Наталия Николаевна подняла низко опущенный взгляд, медленный, как бы дрожащий, скользнул он по его лицу. В глазах не было ни насмешки, ни удивления.

Мгновение, собираясь ли с мыслями или не решаясь сказать, он колебался. Взгляд чёрных глаз не отрывался от него. Он решился.

— Впрочем, я попытался искать таких вне обречённого круга. Случай мне помог. Это была женщина, не русская. Русского, от России, от нас, в ней не было ничего, и она была женщиной. Минутами мне даже казалось, что судьба поворачивается ко мне лицом. Я убеждал себя полюбить эту женщину, я делал всё, чтобы приготовить для любви своё рано остывшее сердце. И… нет, я не могу осуждать свет за всё. Тысячу раз право светское мнение, не допуская такую женщину в свой круг. Есть мудрость в неосуждении самого холодного разврата и в заклеймении самого пламенного хищничества. Может быть, придут времена и то общество, круг тех лиц, которые будут выдавать патенты на гениальность и право творить, может быть, круг тех лиц будет так же расценивать своих гениев, но для меня это омерзительно. Если всё то, что мы завистливо называем не-Россией, таково же в своих отношениях, то… умереть нужно здесь.

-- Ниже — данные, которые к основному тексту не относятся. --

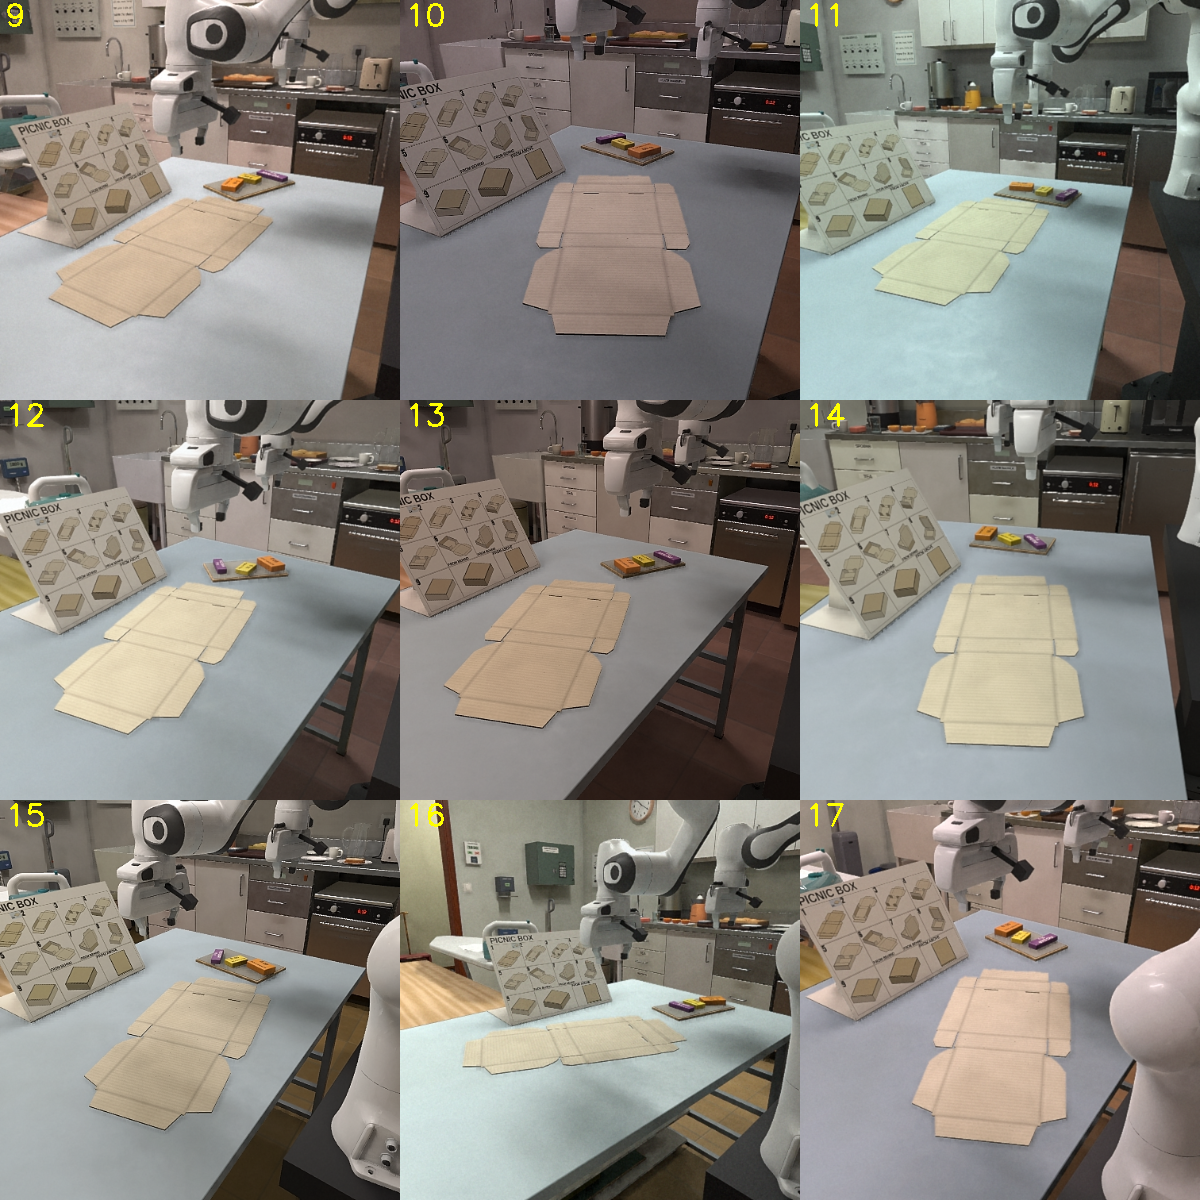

Они и степень одиночества готовы расценивать в одном ряду с имением. О, тогда мы самые богатые и самые гениальные для них люди! Поэтому-то так и летят к нам от всех стран искатели лёгкой удачи и авантюристы.

Этих своих слов он испугался. В её глазах был упрёк. Жалкая, беспомощная улыбка просила о сострадании. Срывающимся, волнующимся голосом торопился объяснить:

— Наталия Николаевна, вы единственная женщина из всех, кого когда-либо мне суждено было встретить… Вы знаете, вы не можете не знать, что только в страдании рождается настоящая любовь. Только страданием можно постигнуть прекрасный преображённый мир, а страданию…

Закончил глухим, едва слышным шёпотом:

— …нужна любовь… по-русски любить — это жалеть.

От лёгкого прикосновения вздрогнул. Её рука касалась его руки. Губы её страдальчески шевелились, в глазах были слёзы.

— Не надо больше об этом, — едва слышно попросила она.

Он взял её руку, поднёс к губам.

— Благодарю, благодарю за эти мгновения… Ничто не сможет отнять их из моей памяти. Но тем тяжелее для меня будет вечный упрёк в близорукости, бесплодное сожаление о даром утраченных часах! Я всегда буду страдать от воспоминания, какое чудесное и большое сердце, какая искренность были скрыты от меня моею гордыней. Не отнимайте от меня, как ни самонадеянна она, последней радостной мечты. Может быть, когда-нибудь я стану вашим другом. Никто не помешает мне посвятить вам ту беззаветную преданность, на которую я чувствую себя способным. Простите меня.

Наталия Николаевна с лёгким пожатием высвободила свою руку.

— Прощать мне вам нечего, — тихо проговорила она. — Но если вам жаль уехать с изменившимся обо мне мнением, то поверьте, что мне отраднее оставаться при этом убеждении.

Почтительно наклоняя голову, ещё раз сказал «простите» и медленным неуверенным шагом отошёл прочь.

X

Вероятно, даже Старо-Московская, между Москвой и Питером, дорога не была так изъезжена, как укатали в те годы шоссе за Ставрополем. Бессонные тележки фельдъегерей, мчавших в армию царскую волю и донесения оттуда, почтовые брички, увозившие туда же военную молодёжь, разный служилый люд, сновавший беспрерывно из армии в Ставрополь и из Ставрополя в укрепления и крепостцы, мчались по ней и ночью и днём. Да и возили здесь, как нигде.

Молодой борисоглебский улан ехал в собственной четырёхместной коляске со своими лакеем и поваром, то есть с максимумом барской роскоши, какую может позволить себе офицер, едущий с подорожной «по казённой надобности».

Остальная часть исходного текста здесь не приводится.